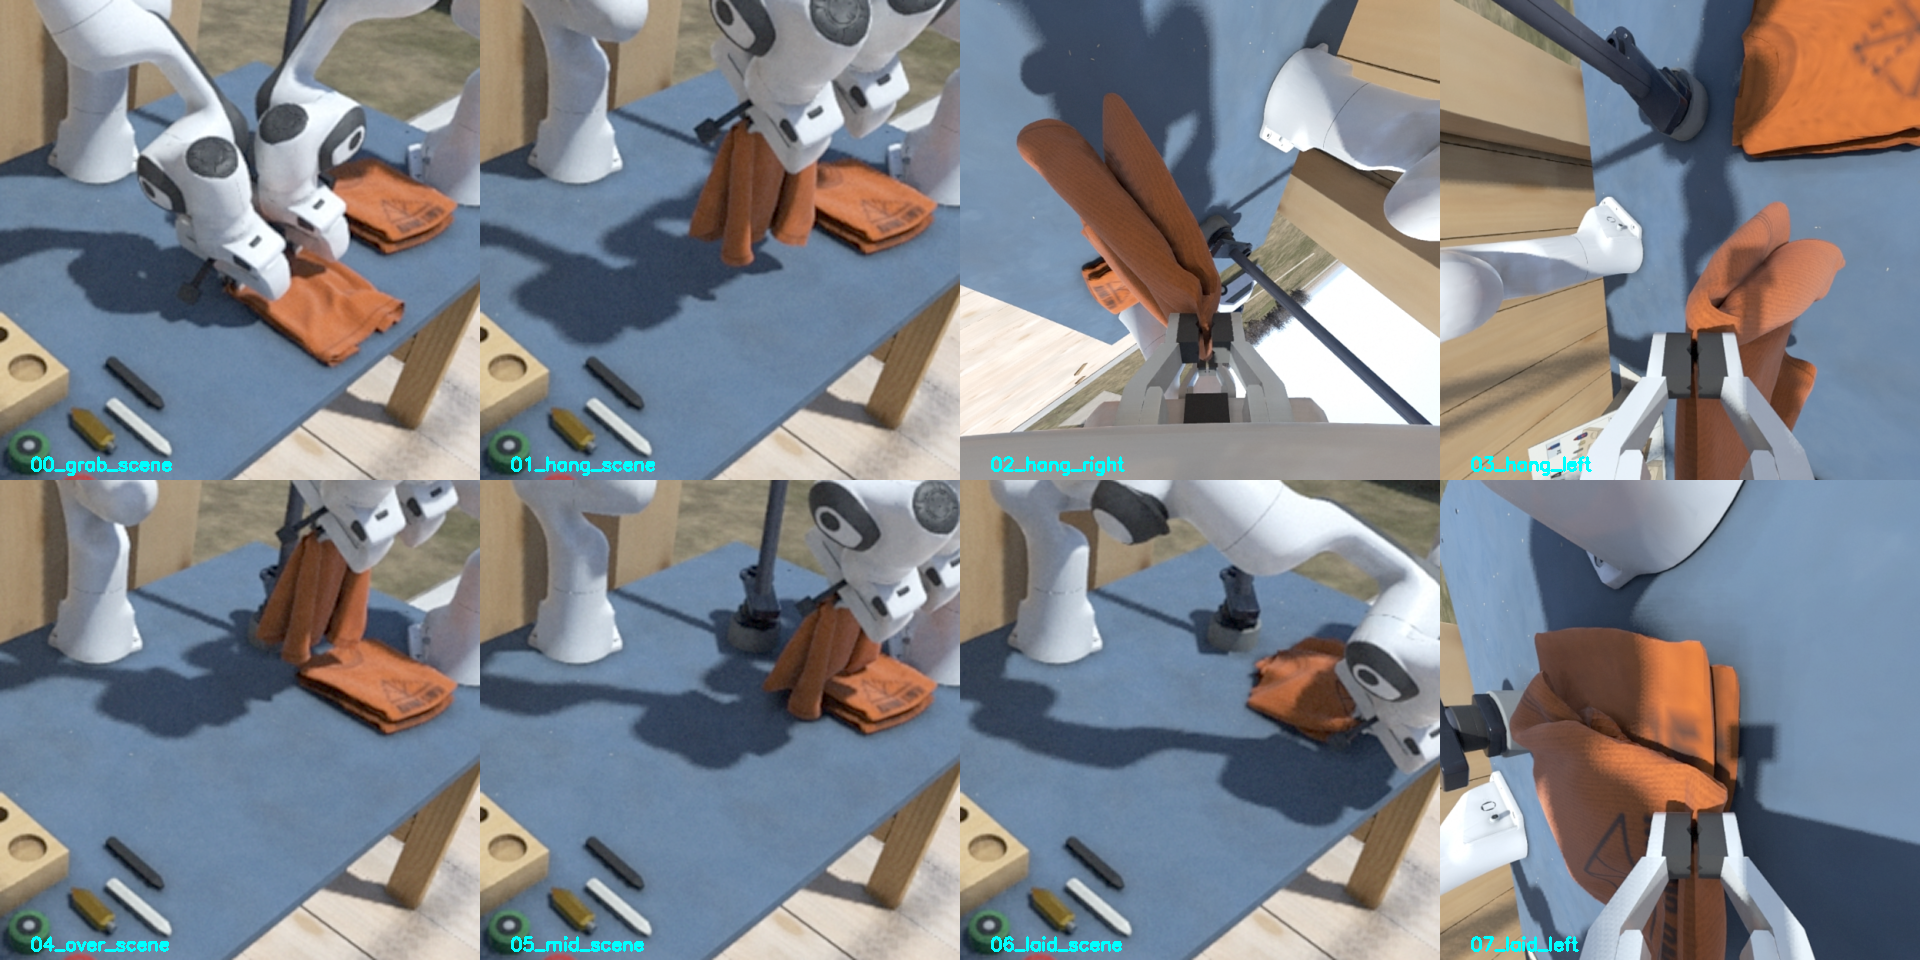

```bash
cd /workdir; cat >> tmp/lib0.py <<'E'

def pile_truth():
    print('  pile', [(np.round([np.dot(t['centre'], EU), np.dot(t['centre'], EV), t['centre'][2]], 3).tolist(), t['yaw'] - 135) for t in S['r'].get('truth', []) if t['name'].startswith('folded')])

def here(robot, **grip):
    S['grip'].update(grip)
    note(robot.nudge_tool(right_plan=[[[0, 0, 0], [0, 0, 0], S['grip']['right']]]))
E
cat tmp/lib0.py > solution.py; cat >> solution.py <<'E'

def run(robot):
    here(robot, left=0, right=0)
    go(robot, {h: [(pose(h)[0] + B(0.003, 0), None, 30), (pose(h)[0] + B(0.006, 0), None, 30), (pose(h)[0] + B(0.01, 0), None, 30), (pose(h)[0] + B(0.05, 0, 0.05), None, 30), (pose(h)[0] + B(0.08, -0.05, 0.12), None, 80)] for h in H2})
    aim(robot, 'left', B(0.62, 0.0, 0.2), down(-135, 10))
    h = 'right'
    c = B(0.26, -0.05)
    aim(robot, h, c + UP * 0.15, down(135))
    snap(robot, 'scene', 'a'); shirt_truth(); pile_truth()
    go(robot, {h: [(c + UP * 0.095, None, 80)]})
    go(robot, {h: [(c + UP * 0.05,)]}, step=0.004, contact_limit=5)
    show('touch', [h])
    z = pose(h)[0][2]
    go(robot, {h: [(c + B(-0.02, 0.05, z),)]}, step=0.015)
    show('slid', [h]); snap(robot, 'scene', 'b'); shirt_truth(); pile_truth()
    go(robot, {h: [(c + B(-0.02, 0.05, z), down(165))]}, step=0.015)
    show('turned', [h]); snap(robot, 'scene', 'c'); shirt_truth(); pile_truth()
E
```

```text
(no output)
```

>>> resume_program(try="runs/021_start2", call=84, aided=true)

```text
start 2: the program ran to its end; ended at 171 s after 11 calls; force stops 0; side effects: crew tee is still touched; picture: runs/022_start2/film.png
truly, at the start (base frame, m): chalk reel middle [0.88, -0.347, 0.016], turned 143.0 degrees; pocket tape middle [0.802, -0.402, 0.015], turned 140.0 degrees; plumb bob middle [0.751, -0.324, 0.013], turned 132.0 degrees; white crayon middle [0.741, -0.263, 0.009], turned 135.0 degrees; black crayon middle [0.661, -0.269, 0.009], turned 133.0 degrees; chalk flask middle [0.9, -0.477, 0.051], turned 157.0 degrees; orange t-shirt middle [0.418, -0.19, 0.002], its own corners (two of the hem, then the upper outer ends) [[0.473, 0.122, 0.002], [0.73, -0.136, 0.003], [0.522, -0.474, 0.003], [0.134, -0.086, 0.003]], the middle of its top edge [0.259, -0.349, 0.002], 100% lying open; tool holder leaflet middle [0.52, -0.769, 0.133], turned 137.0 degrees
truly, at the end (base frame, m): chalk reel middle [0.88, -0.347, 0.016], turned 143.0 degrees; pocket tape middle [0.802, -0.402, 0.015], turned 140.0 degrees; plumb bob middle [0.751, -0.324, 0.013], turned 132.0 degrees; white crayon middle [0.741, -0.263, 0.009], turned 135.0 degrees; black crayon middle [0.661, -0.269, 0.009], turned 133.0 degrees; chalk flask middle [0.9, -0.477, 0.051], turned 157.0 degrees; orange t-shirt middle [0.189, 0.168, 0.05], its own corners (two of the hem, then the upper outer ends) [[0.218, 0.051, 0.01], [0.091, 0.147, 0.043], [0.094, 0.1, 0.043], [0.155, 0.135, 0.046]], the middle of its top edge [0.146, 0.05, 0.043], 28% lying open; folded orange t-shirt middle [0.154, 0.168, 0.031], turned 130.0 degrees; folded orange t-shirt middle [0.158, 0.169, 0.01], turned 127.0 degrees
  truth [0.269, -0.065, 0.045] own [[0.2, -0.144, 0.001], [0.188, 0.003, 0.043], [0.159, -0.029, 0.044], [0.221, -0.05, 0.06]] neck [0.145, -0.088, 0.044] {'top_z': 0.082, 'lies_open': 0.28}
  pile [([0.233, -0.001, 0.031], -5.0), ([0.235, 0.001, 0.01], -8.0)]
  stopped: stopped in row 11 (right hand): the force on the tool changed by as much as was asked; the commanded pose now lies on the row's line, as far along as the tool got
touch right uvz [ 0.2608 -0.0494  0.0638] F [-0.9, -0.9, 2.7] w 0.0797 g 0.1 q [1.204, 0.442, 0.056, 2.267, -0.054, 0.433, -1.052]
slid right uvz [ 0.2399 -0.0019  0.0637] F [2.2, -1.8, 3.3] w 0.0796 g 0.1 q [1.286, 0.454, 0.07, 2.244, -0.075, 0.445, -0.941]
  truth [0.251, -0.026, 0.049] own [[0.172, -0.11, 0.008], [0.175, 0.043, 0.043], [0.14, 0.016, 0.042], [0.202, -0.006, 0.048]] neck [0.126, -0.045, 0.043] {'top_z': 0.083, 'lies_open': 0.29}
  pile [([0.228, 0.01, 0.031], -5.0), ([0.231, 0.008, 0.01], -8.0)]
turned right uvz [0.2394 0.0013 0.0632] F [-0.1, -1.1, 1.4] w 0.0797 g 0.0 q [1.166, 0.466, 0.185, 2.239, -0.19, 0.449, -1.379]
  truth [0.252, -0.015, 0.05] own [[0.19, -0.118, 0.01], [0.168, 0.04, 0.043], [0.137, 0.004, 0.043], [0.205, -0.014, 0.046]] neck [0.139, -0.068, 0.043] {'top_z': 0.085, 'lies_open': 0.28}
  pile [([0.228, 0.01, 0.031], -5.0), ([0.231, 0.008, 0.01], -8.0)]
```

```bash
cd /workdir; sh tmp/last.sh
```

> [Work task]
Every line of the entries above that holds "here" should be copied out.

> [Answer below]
def here(robot, **grip):
    here(robot, left=0, right=0)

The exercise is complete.